Верити закрыла дверь и пошла в ванную. Здесь обнаружились новые доказательства того, что вчера перед сном она приняла душ. Она почистила зубы, умылась, надела джинсы, свежую футболку, кроссовки и вернулась в другую комнату.
– Ты спал? – спросила она Верджила, наливая себе кофе из кувшина на подносе.
– Часа два. Коннер меня уболтал. А ты?
– Проснулась, потом снова заснула.
– Две тысячи сто тридцать шестой? – спросил он.
– Что насчет него? – Верити отпила черного кофе.
– Ты думаешь, это правда тогда, там?
Она добавила молока и сахара.
– Возможно. – Глянула на него. – Это значит, я псих?
Села на край тумбы, рядом с подносом.
– Я тоже псих, – сказал Верджил, – но я тут полночи слушал Коннера. По его словам, то, где ты была, прежде было будущим того, где он. У них по-прежнему общее прошлое, но они разделились несколько лет назад. И у них общее прошлое с нами, до чего-то перед выборами две тысячи шестнадцатого, только он не знает, что это.
Верити глянула на только что разорванный круассан, который мазала джемом.
– Я это понять-то не могу, не то что принять.
– Чувак все усек, – сказал Коннер. – Походу редко кто так врубается с первого раза.
– Такое впечатление, что всем заправляет Лоубир, – сказала Верити. – Так в чем состоит ее настоящая работа?
Она заметила, что Верджил сразу навострил уши.

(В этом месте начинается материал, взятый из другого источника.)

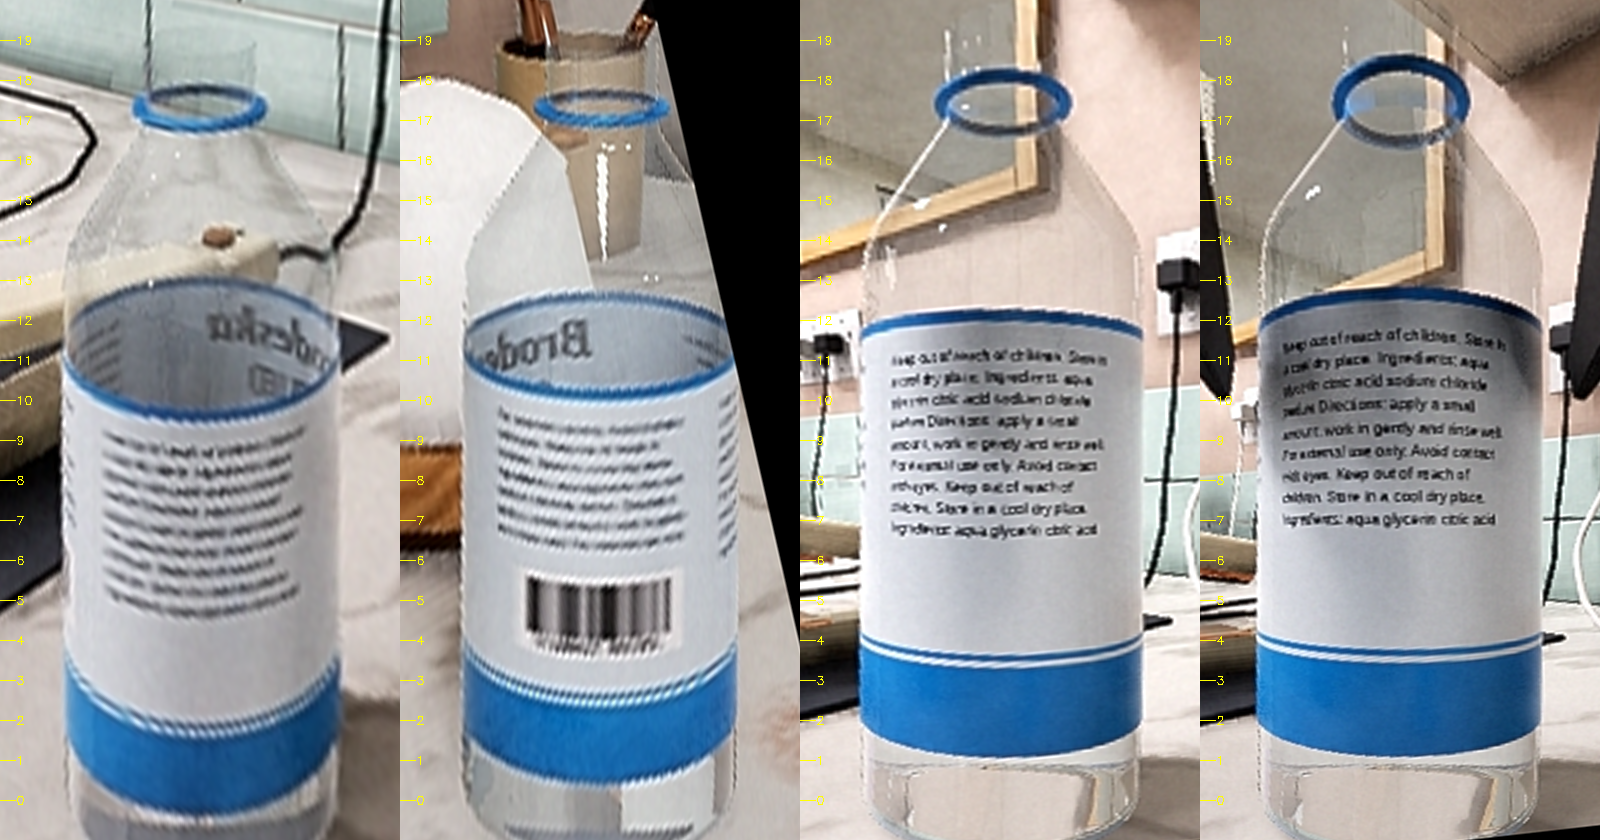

– Формально она коп, – ответил Коннер, – но клептархам нужна для стабильности. У них там до хера мудаков, каждый рвется отхватить себе кусок пожирнее и все обрушить. А другая сторона медали – застой, если те же клептархи захотят остаться навсегда. Думаю, она и за этим приглядывает.
– Клептархи?
– Итог того пути, по которому мы счастливо не пошли, если верить Коннеру, – сказал Верджил.
– А вот ни фига, – возразил Коннер. – Вы еще чешете в ту сторону, да и мы тоже. И у нас чувачки из будущего уже четыре года гоношатся, чтобы этого не было. Блин, у нас даже этих их навороченных телефонов еще нету.
У Верджила зазвонил телефон.
– Да, – сказал он. – У нее французский завтрак.
Он протянул телефон Верити.
– Как ты? – спросил Стетс. – Поспала?
– Да, спасибо. А ты?
– Да, но утро выдалось суматошное. Нас нашли филиалы Юнис.
– Они ее пережили?
– Еще как.
– Какие они?
– Совсем на нее не похожи.
– Она говорила мне, что они все делают у нее за спиной. Например, когда вызвали Джо-Эдди из Германии. Для нее это стало неожиданностью.
– Они сохраняют эту традицию и с нами. В данном случае неожиданно сообщили, что мы очень скоро даем большой прием. Но мне пора бежать. Созвонимся. Береги себя.
– И ты, – ответила Верити.
Стетс отключился. Она отдала телефону Верджилу.
– Розарий, десять, – сказал Коннер. – Лады.
– Что-что? – спросила Верити.
– Основная работа, – ответил Коннер. – Президент через полчаса отвечает на вопросы прессы, просил глянуть, нормально ли перевел ихние выражения из будущего на язык простецких парней. Отчаливаю.
– Ни пуха, – сказал Верджил.
Верити промолчала, чтобы не говорить с набитым ртом.
– Там еще кто-нибудь есть? – спросил Верджил дрона.
Молчание.
– Для Стетса деньги, – сказал Верджил, – побочный продукт удовлетворения собственного любопытства. Он до сих пор удивляется, сколько людей занимается тем же самым исключительно ради бабок. Кейтлин такая же. Что может быть привлекательнее для парочки таких любопытных, чем эта дикая хрень?